Parla, uno de los pocos municipios que ha conservado la izquierda en el cinturón madrileño, a base de huir de aventuras como las que condujeron al endeudamiento brutal provocado por el famoso tranvía, a fuerza de pegarse a las necesidades perentorias de las gentes, limando tensiones y asperezas en la tremenda diversidad cultural.
Dedicando tiempo y esfuerzo a la defensa de los centros educativos, el hospital, los centros de salud, o la mejora de los transportes públicos para evitar el colapso diario de la A-42, para traer la nueva estación de cercanías, o defendiendo alternativas ante la Comunidad de Madrid para que el Metro termine llegando a la ciudad.

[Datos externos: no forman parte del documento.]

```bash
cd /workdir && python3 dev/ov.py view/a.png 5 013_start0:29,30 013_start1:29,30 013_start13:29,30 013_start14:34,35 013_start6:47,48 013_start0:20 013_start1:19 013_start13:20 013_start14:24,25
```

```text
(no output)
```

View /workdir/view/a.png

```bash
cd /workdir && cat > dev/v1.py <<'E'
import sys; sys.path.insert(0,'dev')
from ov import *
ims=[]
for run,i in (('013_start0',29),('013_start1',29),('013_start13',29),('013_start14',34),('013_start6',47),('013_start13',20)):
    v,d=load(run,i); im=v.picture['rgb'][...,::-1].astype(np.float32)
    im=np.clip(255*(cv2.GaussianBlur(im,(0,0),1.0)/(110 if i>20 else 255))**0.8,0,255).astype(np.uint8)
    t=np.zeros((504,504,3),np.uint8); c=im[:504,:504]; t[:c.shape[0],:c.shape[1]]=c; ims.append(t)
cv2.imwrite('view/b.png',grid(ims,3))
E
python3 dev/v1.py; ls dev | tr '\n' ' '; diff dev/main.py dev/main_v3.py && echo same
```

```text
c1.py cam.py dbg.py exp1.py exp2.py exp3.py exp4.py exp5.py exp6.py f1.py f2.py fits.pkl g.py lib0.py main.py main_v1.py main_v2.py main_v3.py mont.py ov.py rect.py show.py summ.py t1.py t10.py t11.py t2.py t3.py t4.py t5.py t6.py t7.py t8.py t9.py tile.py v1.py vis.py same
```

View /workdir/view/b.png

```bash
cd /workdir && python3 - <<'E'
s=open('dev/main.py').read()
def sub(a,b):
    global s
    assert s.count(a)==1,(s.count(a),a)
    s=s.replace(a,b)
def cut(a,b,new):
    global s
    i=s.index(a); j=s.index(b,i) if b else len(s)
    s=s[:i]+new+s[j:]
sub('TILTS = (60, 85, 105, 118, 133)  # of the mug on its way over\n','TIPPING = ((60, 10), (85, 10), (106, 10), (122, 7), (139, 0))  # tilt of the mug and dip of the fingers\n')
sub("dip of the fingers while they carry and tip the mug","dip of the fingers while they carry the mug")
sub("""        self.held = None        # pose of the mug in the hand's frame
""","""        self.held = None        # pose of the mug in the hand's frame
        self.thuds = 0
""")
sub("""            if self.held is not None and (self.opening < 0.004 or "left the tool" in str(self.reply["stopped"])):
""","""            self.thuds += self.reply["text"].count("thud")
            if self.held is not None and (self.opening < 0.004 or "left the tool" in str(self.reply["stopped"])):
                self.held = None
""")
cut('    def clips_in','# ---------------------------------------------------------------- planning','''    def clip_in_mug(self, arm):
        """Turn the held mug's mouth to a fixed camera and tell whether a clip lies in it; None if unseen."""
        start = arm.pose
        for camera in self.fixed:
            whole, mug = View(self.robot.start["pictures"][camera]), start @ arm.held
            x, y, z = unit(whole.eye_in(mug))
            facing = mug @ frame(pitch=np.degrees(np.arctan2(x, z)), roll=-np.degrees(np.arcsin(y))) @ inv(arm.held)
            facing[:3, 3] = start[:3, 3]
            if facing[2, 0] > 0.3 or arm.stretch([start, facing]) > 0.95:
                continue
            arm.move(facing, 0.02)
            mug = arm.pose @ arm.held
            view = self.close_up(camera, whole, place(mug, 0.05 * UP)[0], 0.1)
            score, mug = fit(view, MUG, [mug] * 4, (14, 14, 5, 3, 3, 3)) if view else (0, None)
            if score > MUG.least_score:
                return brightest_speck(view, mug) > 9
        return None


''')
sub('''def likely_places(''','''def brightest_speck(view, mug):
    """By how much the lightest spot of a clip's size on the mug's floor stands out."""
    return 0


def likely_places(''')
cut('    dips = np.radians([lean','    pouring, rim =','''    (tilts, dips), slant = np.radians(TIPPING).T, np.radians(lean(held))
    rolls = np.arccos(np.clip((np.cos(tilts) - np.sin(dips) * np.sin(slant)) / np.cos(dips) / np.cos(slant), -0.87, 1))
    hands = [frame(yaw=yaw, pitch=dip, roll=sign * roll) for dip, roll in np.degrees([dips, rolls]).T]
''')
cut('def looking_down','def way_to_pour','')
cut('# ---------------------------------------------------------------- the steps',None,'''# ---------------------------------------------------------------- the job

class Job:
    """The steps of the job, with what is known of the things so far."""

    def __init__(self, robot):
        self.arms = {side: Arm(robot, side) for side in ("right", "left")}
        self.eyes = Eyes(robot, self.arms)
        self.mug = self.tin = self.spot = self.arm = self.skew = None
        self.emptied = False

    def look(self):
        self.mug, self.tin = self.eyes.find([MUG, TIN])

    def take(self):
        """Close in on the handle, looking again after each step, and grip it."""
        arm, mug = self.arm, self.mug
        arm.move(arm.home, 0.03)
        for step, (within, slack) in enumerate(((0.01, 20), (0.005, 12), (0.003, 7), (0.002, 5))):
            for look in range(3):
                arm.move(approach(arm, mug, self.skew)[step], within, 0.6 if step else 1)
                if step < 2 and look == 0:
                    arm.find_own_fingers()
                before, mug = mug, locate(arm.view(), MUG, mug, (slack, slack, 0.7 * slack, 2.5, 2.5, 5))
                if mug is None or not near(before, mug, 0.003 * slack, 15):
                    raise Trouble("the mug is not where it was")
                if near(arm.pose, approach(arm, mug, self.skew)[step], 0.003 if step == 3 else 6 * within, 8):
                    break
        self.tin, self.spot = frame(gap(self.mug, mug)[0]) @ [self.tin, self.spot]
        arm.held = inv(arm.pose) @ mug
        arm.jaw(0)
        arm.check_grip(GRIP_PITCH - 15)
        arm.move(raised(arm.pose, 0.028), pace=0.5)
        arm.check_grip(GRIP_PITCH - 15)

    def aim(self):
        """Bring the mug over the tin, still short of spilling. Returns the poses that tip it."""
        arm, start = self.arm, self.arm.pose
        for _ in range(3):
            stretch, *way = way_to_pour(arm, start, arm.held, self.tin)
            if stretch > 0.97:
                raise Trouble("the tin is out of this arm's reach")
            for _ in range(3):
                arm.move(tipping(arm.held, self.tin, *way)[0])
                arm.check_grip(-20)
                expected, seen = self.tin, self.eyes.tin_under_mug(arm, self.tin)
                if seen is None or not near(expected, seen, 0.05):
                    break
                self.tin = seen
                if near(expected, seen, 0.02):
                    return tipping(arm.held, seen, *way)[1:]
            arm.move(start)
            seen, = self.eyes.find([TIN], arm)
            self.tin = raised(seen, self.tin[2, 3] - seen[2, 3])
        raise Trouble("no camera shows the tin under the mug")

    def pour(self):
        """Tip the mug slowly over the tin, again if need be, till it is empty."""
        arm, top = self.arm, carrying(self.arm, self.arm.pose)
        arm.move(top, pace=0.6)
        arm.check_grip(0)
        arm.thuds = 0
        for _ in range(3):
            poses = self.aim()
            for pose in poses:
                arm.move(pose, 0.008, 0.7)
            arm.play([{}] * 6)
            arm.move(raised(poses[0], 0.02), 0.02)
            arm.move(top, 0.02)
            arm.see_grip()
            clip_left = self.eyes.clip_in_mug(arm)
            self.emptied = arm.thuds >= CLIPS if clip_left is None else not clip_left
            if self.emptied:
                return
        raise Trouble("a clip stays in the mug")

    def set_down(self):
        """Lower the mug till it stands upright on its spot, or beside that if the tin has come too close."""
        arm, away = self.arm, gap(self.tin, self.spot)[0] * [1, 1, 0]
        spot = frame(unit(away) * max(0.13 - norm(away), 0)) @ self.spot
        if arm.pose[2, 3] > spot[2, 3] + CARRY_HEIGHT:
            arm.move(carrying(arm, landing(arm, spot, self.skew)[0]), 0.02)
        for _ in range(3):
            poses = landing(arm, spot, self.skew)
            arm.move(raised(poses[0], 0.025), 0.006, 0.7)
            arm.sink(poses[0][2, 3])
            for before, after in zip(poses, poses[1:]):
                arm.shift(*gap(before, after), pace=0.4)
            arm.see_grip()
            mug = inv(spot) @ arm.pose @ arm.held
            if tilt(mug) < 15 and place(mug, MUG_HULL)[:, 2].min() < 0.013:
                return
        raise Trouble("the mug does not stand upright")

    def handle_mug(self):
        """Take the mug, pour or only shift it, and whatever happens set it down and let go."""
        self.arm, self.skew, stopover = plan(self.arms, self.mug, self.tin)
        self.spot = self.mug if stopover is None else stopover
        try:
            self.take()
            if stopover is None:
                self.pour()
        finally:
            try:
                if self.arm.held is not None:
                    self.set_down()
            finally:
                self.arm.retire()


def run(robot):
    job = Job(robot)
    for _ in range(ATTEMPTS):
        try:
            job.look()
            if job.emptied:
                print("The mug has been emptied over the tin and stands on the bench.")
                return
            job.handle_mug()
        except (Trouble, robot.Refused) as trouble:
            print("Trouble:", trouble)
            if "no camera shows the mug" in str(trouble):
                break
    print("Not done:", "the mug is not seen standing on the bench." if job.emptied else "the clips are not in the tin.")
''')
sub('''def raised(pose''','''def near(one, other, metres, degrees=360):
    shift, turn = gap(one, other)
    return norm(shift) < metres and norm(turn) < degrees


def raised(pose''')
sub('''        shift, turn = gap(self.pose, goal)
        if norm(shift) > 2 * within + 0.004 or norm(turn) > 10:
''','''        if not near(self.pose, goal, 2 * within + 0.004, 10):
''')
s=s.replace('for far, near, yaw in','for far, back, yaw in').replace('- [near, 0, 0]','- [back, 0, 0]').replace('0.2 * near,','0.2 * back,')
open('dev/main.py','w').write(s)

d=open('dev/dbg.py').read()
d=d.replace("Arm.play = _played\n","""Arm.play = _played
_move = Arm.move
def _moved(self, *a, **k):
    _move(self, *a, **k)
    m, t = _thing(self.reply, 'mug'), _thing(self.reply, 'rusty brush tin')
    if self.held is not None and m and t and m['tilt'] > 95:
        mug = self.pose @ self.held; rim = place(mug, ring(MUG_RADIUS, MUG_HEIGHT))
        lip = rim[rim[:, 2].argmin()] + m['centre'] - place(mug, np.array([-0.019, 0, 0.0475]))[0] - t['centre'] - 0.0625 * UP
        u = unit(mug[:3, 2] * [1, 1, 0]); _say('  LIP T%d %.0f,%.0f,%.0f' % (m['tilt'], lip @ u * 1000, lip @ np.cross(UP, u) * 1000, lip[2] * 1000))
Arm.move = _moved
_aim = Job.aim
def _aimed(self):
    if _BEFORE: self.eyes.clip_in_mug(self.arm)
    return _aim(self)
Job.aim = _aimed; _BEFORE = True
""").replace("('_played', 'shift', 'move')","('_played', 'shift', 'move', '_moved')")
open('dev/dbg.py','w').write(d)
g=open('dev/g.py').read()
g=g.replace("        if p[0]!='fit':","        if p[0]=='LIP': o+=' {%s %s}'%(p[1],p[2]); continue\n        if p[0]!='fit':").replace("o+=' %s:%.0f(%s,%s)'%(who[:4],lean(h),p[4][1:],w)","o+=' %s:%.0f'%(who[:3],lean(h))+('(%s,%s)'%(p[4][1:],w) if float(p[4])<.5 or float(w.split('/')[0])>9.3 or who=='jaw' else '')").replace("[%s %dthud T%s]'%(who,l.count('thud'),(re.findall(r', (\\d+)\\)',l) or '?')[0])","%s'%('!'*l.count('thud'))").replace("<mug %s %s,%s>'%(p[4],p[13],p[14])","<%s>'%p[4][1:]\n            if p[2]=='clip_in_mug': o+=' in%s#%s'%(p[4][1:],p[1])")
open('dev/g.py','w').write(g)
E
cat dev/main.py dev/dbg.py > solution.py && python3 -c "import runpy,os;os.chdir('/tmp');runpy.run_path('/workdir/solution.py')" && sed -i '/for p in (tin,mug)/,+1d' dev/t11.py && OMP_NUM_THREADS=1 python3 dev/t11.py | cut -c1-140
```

En lugares como Parla los centros de educación de personas adultas suponen un tenaz esfuerzo para que quienes no pudieron estudiar hoy puedan hacerlo, para que quienes llegaron de lejos aprendan a comunicarse en otra lengua que no es la suya, para que quienes fracasaron un día puedan tener hoy una nueva oportunidad, para que la desmemoria no avance y la igualdad se abra camino.
Eso es lo que cada día compruebo que hacen mis compañeras y compañeros. Eso es lo que intento hacer junto a ellos cada día. Y no, no es el mito de Sísifo, porque ningún esfuerzo es vano, porque cada empeño, por pequeño que sea, en Villaverde, en Parla, en Al Hoceïma, en Lagos, o en Quito, termina por forjar vidas rebeldes, mujeres y hombres libres.